Quand la céramique remplace l'os

Une entreprise limougeaude développe une nouvelle génération de prothèses en céramique pour réparer les tissus osseux défectueux.

 

C’est en 2006 qu’André Kerisit crée I.Ceram, au cœur de la technopole Ester à Limoges. L’entreprise initie une véritable révolution thérapeutique en fabriquant des implants en céramique de haute technologie bio compatibles. Éric Denes, médecin infectiologue, directeur scientifique et Guillaume Lévêque, docteur en céramique ont présenté à L’Observatoire les réalisations innovantes de leur entreprise.

 

Premières implantations réussies

En 2015, au CHU de Limoges, pour la première fois au monde, un sternum en céramique d’alumine est posé chez une femme qui avait développé une tumeur à la suite d’un cancer du sein. La patiente se porte très bien.

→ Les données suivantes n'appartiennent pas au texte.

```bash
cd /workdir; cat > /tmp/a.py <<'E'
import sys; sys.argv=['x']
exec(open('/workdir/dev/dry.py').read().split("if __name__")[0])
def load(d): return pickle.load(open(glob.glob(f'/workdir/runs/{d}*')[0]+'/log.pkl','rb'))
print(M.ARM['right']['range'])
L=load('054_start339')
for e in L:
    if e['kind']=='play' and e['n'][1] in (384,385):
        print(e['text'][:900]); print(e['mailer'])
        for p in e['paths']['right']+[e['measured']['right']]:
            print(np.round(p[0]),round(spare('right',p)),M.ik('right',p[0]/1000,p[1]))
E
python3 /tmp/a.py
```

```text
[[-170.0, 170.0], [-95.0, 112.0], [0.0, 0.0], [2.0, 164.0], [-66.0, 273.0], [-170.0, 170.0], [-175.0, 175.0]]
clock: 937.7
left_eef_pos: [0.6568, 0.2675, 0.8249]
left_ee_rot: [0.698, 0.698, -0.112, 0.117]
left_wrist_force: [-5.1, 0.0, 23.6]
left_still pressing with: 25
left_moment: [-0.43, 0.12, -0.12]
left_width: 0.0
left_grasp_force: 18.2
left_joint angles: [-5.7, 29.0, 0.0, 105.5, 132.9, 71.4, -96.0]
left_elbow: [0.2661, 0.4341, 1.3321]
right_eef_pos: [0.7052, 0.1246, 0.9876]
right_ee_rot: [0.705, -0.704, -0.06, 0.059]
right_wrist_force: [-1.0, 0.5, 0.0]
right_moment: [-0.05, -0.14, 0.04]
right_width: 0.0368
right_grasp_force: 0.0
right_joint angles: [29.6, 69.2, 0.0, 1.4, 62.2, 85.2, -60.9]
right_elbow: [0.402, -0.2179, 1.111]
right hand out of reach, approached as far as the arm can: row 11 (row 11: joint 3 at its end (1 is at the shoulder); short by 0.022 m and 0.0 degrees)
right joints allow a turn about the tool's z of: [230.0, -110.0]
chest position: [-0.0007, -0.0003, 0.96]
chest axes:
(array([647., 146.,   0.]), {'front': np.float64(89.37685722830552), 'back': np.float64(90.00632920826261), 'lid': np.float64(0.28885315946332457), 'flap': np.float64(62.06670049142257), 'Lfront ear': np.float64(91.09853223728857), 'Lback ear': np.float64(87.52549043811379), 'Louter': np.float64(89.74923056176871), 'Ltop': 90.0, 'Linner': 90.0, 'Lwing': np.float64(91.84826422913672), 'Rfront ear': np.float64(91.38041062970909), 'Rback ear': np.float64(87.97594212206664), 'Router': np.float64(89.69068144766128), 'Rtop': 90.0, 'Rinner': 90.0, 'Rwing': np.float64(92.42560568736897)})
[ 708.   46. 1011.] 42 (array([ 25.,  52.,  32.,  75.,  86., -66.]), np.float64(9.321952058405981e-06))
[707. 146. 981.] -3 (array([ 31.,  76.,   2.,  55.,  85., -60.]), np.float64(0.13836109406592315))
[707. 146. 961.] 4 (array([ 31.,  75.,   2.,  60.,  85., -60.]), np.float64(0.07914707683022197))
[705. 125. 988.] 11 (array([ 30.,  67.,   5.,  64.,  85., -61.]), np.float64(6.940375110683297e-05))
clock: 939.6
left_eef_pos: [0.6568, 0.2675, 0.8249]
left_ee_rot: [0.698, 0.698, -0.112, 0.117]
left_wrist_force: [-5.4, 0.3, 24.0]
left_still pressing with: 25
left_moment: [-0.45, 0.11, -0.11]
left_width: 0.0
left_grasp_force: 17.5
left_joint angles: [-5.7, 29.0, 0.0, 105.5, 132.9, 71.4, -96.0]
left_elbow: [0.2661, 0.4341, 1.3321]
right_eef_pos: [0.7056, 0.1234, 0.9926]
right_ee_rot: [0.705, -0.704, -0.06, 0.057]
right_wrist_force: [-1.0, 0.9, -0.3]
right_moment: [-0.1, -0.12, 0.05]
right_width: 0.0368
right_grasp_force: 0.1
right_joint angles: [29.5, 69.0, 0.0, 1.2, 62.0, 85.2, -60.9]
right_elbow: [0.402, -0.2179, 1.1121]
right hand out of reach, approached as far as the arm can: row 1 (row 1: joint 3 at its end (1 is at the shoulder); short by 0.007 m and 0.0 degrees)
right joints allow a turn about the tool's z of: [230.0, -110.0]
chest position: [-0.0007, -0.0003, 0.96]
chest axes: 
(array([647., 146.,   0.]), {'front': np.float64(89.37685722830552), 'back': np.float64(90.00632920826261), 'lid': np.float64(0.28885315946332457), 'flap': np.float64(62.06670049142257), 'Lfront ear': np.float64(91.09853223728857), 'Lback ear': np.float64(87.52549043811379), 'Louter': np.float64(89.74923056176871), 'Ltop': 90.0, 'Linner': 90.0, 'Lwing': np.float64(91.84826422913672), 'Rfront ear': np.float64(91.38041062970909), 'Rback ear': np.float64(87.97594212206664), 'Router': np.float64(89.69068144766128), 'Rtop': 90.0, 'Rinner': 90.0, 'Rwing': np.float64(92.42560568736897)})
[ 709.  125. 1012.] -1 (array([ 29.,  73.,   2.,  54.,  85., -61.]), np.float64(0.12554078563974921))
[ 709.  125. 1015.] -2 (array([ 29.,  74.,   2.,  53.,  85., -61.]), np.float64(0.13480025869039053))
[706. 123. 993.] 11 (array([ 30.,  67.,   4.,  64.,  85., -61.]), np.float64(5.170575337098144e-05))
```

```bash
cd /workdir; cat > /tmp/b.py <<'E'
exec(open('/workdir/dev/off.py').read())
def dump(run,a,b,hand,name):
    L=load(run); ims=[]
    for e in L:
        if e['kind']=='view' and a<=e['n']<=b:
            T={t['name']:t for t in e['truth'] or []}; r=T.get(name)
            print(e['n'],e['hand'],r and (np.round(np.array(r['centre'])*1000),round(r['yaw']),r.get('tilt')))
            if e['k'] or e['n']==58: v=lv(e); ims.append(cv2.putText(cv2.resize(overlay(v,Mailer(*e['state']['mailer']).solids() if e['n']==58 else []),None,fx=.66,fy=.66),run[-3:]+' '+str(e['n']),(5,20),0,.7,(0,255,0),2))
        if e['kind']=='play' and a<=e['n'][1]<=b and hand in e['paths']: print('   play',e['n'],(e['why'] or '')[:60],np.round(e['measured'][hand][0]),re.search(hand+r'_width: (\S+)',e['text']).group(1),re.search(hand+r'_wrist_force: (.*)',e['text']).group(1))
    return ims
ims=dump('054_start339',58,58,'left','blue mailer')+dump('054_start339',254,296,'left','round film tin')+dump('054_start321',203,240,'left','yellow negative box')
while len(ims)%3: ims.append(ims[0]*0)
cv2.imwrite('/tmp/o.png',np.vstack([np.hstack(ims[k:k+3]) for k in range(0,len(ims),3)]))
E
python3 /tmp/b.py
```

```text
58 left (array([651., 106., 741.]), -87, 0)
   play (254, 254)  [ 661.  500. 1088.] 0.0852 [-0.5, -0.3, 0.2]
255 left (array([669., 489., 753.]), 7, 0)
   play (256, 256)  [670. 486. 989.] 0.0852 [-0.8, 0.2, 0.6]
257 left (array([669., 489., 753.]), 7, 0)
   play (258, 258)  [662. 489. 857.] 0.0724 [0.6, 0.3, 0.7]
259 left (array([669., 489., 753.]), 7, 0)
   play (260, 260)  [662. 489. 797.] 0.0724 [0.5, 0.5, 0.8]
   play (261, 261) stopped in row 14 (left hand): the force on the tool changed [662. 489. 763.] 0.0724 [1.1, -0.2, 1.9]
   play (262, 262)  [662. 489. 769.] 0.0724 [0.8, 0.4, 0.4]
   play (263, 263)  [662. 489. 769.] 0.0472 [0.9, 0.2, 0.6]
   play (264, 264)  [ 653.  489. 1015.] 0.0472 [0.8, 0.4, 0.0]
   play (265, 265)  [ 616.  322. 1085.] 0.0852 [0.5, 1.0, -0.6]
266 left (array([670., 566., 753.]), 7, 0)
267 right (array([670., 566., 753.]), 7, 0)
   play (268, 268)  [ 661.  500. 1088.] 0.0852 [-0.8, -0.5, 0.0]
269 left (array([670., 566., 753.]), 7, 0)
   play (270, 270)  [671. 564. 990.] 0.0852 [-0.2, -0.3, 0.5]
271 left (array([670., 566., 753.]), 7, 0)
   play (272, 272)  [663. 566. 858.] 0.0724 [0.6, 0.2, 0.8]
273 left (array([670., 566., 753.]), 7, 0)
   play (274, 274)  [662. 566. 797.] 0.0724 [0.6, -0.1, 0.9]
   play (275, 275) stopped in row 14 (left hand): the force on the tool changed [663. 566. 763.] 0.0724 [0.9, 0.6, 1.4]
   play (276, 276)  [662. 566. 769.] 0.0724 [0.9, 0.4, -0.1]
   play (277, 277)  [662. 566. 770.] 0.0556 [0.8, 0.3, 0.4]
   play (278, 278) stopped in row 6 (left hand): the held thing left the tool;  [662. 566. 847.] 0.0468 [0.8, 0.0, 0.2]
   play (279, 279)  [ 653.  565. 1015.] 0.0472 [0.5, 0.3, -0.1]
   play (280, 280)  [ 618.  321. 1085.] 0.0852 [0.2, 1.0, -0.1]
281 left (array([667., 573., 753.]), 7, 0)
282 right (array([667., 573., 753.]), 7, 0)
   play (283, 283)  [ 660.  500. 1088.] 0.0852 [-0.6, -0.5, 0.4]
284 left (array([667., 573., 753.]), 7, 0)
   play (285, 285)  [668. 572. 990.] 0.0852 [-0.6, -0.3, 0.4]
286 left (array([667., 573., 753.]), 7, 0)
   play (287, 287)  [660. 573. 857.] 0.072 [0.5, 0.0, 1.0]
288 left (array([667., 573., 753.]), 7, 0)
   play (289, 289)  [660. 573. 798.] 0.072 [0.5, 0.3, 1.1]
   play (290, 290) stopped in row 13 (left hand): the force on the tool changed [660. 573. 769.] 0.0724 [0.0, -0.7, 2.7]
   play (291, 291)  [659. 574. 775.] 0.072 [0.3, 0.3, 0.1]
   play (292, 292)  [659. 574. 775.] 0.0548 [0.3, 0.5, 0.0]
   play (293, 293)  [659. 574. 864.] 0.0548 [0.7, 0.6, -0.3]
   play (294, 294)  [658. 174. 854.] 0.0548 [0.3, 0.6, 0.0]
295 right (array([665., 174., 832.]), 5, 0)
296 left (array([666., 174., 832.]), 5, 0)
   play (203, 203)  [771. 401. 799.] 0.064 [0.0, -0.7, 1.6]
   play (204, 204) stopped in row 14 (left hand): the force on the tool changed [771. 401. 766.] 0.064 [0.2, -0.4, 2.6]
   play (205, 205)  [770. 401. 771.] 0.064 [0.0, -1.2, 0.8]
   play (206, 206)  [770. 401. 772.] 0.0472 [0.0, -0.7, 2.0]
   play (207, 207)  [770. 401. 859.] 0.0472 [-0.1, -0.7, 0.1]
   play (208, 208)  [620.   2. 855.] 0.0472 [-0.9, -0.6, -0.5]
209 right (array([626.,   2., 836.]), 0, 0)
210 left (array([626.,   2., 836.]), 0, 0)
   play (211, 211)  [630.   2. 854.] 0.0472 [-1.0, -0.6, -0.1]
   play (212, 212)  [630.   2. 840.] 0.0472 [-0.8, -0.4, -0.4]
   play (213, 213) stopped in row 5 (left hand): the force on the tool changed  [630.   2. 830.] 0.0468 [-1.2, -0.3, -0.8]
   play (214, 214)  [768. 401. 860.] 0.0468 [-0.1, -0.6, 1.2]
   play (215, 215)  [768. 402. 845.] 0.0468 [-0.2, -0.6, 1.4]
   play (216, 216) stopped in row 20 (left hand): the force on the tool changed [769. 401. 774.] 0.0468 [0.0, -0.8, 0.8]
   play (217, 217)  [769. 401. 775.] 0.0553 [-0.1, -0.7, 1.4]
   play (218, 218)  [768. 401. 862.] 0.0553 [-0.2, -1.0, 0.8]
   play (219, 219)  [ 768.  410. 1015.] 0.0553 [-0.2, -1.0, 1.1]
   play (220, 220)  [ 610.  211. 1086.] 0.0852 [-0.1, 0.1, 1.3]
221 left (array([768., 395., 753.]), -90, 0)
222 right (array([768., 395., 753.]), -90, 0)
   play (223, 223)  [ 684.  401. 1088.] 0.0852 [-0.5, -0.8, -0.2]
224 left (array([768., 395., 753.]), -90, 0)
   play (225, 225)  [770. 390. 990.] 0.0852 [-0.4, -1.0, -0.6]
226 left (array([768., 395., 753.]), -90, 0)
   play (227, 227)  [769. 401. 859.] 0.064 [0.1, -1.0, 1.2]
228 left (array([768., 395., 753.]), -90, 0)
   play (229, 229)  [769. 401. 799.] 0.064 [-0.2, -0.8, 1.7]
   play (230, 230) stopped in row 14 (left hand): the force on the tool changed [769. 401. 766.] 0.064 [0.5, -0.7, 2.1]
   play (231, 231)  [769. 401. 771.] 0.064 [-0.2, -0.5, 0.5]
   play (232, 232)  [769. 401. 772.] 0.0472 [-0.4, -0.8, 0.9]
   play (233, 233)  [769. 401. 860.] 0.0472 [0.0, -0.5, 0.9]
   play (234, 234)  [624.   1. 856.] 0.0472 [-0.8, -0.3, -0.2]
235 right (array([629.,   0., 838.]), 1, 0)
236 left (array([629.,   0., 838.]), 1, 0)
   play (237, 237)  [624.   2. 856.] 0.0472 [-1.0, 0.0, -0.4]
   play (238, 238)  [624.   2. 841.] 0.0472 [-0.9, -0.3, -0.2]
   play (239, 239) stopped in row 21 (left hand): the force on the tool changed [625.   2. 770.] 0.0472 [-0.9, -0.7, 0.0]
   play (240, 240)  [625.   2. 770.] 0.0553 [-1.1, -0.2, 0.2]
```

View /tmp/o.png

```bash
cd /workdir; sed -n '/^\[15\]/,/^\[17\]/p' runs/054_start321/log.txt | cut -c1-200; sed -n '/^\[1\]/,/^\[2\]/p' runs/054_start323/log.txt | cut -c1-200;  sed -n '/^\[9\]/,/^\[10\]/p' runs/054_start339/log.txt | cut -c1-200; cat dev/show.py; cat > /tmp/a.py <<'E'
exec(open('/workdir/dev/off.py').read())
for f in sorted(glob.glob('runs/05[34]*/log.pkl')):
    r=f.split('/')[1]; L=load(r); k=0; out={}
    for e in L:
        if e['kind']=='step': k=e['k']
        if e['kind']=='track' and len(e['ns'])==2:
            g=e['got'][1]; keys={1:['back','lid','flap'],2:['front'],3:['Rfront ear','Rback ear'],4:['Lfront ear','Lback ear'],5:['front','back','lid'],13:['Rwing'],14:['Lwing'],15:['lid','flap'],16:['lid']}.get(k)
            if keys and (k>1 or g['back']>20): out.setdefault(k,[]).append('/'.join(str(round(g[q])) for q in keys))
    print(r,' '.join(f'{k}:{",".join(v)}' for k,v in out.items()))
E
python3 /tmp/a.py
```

En 2017, un jeune homme de 17 ans, souffre d’une infection osseuse chronique. Il avait contracté un staphylocoque doré, logé dans le bas du fémur, qui résistait aux antibiotiques. Un pièce en céramique, trois fois plus résistante que l’os, a été créée sur mesure par I.Ceram et implantée à la place de l’os infecté, après nettoyage de la partie malade. «  Comme un cheval de Troie avec ses petits soldats » dit en souriant Éric Denes, « l’implant avait été chargé en antibiotiques pour tuer toutes les bactéries qui auraient pu rester localement et lutter contre les risques de récidive. » En 12 mois, l’os s’est reconstitué en entourant la céramique. Le patient marche de nouveau et se porte bien.

En janvier 2018, à l’hôpital de la Timone de Marseille, c’est une petite fille de 9 ans qui a bénéficié d’un implant en céramique. Cette intervention chez une enfant est une première mondiale. Elle est née sans sternum, d’où une gêne respiratoire et un creux très inesthétique au niveau de la poitrine. Grâce à la prothèse, l’enfant a reconstitué sa cage thoracique, peut respirer normalement et continuer sa croissance.

 

L’os repousse autour de la céramique

I.Ceram utilise de la céramique d’alumine baptisée Ceramil. C’est un matériau très dur, proche du diamant donc très résistant et qui ne s’use pas, inerte chimiquement. Biocompatible, il ne provoque pas de rejet de la part du corps humain. Très poreux comme l’os, une fois implanté, il est colonisé par les cellules environnantes, ce qui permet la reconstitution osseuse : l’os repousse autour de la céramique. Grâce à ses recherches, I.Ceram a développé également l’utilisation des pores du matériau pour transporter des antibiotiques, diffusés là où c’est nécessaire. Les patients cicatrisent plus facilement et peuvent lutter contre les risques d’infection.

 

I.Ceram, leader mondial

« À ce jour, la fabrication des implants est manuelle » nous explique le responsable du laboratoire Guillaume Lévêque : « on utilise une poudre réalisée à partir de l’alumine extraite du minerai de bauxite (importée d’Allemagne essentiellement), qui est compressée puis cuite. Le procédé de fabrication Ceramil est déposé, c’est un secret professionnel bien sûr. La création des pièces, contrairement aux prothèses métalliques en titane qu’I. Ceram fabrique également, n’est pas robotisée, le matériau peut se casser. Il faut le travailler avec des outils spécialisés. Mais des recherches sont en cours pour trouver des machines qui permettraient l’industrialisation. Le volume des fours de cuisson limite aussi la taille des pièces : par exemple il n’est pas possible encore de fabriquer un fémur entier.

L’entreprise a l’avenir devant elle : elle vient d’obtenir le « marquage CE »* pour son sternum et peut désormais l’exporter vers les 175 pays qui reconnaissent cette certification de qualité.

Pour continuer à innover, contrer la concurrence potentielle et rester le leader mondial, la société consacre 80 % de ses ressources à la recherche, développe l’esprit d’équipe et le goût de l’innovation chez ses 50 salariés. Pour Éric Denes « l’idée est, à terme, d’être capable de remplacer n’importe quel morceau d’os. »

Texte et photos de Marie Depecker

 

* Le marquage CE (conformité européenne) matérialise la conformité d’un produit aux exigences communautaires européennes.